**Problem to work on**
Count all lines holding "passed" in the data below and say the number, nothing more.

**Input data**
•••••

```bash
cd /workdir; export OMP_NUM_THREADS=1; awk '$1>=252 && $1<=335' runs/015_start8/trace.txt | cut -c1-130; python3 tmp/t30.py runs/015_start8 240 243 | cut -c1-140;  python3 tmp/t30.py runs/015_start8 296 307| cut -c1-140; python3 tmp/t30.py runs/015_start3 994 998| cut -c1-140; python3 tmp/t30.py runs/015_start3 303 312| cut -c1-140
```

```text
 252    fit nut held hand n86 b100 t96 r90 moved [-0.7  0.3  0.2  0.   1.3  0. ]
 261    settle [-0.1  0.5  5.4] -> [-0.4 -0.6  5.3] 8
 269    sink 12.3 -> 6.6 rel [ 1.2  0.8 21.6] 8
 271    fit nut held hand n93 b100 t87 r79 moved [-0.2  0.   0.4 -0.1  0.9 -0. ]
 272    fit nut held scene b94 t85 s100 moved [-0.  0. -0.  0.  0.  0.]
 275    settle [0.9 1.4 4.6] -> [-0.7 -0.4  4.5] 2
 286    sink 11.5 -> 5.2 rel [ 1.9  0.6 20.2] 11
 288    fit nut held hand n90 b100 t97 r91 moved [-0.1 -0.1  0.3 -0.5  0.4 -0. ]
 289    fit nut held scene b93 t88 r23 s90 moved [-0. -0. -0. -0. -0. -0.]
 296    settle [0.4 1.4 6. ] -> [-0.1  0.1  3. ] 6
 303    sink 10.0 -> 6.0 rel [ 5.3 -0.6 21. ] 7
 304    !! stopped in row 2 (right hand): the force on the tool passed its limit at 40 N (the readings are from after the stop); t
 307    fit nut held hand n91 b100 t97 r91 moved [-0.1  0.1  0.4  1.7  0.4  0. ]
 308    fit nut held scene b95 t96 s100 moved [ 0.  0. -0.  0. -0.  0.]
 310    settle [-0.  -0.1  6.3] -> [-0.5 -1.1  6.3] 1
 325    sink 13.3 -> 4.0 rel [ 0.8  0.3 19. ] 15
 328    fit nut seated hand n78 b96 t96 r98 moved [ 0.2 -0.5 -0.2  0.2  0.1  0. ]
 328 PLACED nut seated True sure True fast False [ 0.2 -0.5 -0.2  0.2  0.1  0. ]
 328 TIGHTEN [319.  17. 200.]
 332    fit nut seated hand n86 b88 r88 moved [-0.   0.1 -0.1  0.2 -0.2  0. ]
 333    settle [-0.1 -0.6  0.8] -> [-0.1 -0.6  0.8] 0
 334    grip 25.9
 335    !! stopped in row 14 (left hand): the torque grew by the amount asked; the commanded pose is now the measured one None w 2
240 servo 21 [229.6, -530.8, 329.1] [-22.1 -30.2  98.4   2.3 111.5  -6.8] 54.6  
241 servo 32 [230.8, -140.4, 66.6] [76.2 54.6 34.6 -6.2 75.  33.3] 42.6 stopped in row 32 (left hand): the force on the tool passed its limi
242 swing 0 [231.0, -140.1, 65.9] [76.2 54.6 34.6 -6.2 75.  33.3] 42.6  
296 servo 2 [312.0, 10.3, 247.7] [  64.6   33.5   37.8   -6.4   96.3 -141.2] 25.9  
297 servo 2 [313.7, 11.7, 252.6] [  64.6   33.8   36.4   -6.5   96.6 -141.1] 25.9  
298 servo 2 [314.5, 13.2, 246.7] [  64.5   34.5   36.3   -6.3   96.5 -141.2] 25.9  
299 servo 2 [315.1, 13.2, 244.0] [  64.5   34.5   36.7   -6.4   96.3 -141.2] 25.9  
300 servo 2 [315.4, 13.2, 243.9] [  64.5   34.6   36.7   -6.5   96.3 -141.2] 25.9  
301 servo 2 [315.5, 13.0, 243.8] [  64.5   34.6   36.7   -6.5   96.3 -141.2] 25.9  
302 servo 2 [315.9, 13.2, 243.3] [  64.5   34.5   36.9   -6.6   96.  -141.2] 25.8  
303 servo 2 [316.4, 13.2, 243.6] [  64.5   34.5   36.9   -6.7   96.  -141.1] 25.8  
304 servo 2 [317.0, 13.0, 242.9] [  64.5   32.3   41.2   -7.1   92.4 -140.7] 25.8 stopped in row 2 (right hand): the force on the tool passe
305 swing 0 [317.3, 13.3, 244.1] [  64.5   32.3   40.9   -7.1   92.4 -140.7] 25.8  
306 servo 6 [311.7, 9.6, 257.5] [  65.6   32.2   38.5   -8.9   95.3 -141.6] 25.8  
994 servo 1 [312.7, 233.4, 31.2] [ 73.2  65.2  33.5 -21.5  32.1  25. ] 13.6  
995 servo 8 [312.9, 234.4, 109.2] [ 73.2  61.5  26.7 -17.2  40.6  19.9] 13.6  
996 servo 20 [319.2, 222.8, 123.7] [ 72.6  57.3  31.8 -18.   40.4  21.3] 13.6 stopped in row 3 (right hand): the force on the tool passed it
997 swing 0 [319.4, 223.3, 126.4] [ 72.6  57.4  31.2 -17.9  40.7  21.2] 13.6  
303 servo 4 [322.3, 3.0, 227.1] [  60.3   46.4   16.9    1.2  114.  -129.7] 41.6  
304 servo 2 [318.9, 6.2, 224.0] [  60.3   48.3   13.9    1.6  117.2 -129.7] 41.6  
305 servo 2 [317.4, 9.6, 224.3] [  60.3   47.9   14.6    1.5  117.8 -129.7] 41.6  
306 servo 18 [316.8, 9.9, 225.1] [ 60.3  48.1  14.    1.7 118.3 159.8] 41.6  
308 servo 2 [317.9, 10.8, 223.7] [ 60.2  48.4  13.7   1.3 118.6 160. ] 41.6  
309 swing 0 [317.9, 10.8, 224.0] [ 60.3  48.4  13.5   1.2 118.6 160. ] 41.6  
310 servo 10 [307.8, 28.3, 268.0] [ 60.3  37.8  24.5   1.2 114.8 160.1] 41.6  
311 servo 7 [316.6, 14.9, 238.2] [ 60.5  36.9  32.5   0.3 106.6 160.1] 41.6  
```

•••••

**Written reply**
3